We go in a side entrance to Lonnie’s den-office. The walls are lined with books he’ll never read, and framed gold and platinum records.
The hits of Lonnie Cole. He rummages around a huge oak desk and finally comes up with a typewritten list. “Here you go,” he says, handing me the list. “That’s all I can think of.”
I scan it quickly. Who typed this? I wonder. Sharon? The list includes musicians, friends, record company types. It’s not very long or very informative. “What’s this?” I pick up a slim volume, expensively bound in leather.
Lonnie tilts back in his chair. “You ain’t gonna believe that, man. That’s Charlie’s poetry.”
“Poetry? You mean the lyrics to his songs?” Charlie Crisp has written his share of country songs, but I tend to agree with the theory that there is really only one country song. Most of them deal with prison, ex-wives, trucks, dogs, and drinking. Variations on these themes are sung by all singers who claim roots in Nashville or Mussel Shoals.

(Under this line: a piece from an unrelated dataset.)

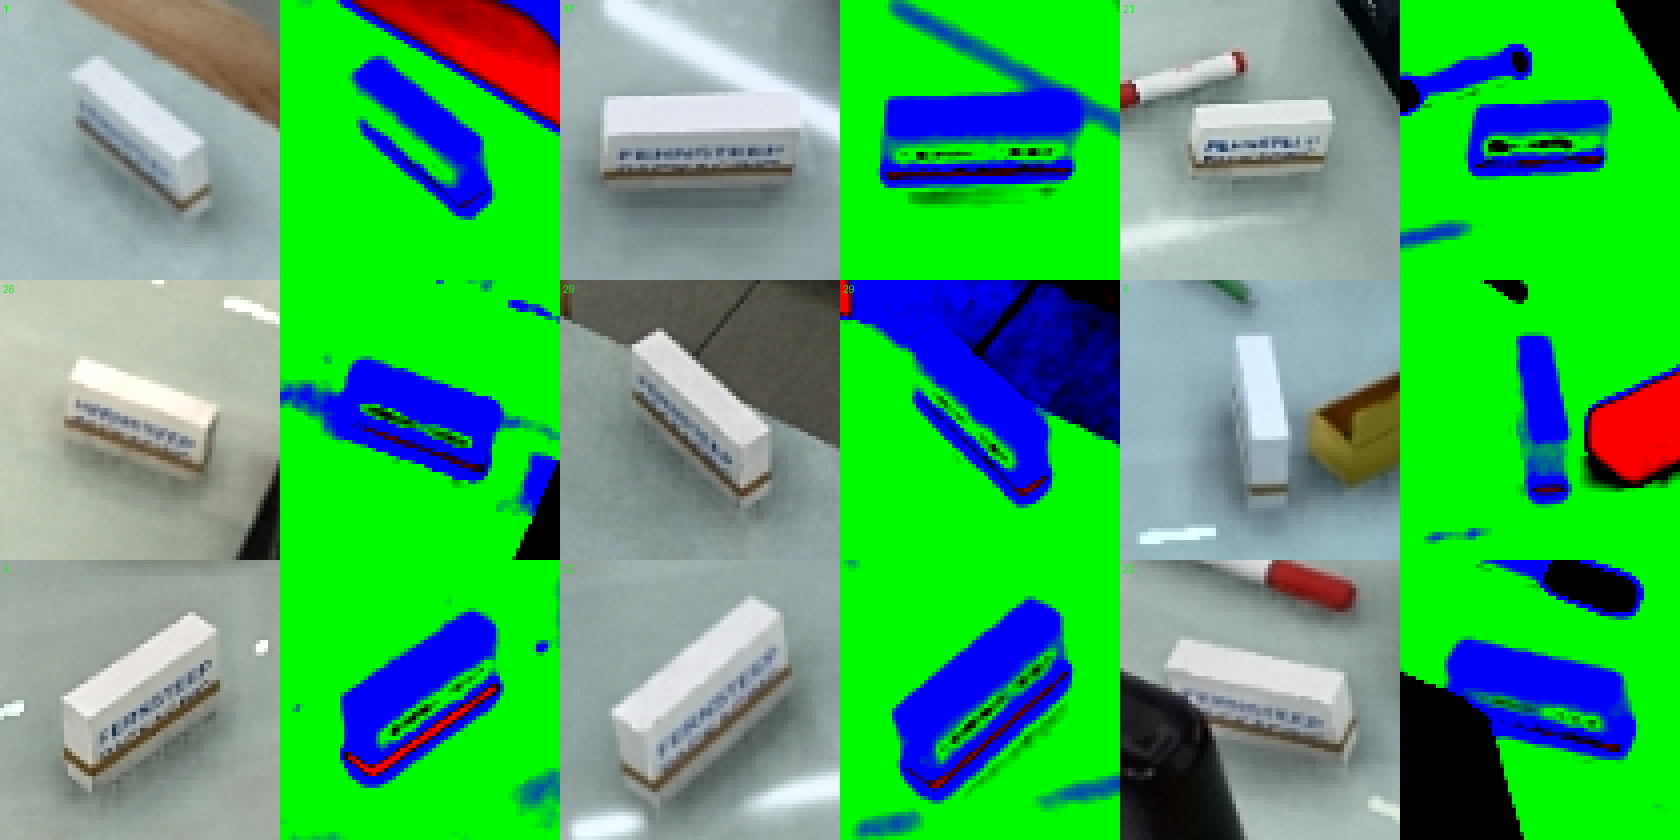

“No, man, I mean poetry. Take a look at that shit,” Lonnie says. “Take it with you. He gave it to me at the party, real secret-like. Don’t want no one to know, I guess.”
Charlie Crisp a poet. This I have to see. “I’ll return it.”
“Keep it. I don’t want it,” Lonnie says. I flip through the pages. A vanity press? There must be two dozen poems. I fold the list Lonnie has given me and put it inside the book.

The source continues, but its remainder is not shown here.